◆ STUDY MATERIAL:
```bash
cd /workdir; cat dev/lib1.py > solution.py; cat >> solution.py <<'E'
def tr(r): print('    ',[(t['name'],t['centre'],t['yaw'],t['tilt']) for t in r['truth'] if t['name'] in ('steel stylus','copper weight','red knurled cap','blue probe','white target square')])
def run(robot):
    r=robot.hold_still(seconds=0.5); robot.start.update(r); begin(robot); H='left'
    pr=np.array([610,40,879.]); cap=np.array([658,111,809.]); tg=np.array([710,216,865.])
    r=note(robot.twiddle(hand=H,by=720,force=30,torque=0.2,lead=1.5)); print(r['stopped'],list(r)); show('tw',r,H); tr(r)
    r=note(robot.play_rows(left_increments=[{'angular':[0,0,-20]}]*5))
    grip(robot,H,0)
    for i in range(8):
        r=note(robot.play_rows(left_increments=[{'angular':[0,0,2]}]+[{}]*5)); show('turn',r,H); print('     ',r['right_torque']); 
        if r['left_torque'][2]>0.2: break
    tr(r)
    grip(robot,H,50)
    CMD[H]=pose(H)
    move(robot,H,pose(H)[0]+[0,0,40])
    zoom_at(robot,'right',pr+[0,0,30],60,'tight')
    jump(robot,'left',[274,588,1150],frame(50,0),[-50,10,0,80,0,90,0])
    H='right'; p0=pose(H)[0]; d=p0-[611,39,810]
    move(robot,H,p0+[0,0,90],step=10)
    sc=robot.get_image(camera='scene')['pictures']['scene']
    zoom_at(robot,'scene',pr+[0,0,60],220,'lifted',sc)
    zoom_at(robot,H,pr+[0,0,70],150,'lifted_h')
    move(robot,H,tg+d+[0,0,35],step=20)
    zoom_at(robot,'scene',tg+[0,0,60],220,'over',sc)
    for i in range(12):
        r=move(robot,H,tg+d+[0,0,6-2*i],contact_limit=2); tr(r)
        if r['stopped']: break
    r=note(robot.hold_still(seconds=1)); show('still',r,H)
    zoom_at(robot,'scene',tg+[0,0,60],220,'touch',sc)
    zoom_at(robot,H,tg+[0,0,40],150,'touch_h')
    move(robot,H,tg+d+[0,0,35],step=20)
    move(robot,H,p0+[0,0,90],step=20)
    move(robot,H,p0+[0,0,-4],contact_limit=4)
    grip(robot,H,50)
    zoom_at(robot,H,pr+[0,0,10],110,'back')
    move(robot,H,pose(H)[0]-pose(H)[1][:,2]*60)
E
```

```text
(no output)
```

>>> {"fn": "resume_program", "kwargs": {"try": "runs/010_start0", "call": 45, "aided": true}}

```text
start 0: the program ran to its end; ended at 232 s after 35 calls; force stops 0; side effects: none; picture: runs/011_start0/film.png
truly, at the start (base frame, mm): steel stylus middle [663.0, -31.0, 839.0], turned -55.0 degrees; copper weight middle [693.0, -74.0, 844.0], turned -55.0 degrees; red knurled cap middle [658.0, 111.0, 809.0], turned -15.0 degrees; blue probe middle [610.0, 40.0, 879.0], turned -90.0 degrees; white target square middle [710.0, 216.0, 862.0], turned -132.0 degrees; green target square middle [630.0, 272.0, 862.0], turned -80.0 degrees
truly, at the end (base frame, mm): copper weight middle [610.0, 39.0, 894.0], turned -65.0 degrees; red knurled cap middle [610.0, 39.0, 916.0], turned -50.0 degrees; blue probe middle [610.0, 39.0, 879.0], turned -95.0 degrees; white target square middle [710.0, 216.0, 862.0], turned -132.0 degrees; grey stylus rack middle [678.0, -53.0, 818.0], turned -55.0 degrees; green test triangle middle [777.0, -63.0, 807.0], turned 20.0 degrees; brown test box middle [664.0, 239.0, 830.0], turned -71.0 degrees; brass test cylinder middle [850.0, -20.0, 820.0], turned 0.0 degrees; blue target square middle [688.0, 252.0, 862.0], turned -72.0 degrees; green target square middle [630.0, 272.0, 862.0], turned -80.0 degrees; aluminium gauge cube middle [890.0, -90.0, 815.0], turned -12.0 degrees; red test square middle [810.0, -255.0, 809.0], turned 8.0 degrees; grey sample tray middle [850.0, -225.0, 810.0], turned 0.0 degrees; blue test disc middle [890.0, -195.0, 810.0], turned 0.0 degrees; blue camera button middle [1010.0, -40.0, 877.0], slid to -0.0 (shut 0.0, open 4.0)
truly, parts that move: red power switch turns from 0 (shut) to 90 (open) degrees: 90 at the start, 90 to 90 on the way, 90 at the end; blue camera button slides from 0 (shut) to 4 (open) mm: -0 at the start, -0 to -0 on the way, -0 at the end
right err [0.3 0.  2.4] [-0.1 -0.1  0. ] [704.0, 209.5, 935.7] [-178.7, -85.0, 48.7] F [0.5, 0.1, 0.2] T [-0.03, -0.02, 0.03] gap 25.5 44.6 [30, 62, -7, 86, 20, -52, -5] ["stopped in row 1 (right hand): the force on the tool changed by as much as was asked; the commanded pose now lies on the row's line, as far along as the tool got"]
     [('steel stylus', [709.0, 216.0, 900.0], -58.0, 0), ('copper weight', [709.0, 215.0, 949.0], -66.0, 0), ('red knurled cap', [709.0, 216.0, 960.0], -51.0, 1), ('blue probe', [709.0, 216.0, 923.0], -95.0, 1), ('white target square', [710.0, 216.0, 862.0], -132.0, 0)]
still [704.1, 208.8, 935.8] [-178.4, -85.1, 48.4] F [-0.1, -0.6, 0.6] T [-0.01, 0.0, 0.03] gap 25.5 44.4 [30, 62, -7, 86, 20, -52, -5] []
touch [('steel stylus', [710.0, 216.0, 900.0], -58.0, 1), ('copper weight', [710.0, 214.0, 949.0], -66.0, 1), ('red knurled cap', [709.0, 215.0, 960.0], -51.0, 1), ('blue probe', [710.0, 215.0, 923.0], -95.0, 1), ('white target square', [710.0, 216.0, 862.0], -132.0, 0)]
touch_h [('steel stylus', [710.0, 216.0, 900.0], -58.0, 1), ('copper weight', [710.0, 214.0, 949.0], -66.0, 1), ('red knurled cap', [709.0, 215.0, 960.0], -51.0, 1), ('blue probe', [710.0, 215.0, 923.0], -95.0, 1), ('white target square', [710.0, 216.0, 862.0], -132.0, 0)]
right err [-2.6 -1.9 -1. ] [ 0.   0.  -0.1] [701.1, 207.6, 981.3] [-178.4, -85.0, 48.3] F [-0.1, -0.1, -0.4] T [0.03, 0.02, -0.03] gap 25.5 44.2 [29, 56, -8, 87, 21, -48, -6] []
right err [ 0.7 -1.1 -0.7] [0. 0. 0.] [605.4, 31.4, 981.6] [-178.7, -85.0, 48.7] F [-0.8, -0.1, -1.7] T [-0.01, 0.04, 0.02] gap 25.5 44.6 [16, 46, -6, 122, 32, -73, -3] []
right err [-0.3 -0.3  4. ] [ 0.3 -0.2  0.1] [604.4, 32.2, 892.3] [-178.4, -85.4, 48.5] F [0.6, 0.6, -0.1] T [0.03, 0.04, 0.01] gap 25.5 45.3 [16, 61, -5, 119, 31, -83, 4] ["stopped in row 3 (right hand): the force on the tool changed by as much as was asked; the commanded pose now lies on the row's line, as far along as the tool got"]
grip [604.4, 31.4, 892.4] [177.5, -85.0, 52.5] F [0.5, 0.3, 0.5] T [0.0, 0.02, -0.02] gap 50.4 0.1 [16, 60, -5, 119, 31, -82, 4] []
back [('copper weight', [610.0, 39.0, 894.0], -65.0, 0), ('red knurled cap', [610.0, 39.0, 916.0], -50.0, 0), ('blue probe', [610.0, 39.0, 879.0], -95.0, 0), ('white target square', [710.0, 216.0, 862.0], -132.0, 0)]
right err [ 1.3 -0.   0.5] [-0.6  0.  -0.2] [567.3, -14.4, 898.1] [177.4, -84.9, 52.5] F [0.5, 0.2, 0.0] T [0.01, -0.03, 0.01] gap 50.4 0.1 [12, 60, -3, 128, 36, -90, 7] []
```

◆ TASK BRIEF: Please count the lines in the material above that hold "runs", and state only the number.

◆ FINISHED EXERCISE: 2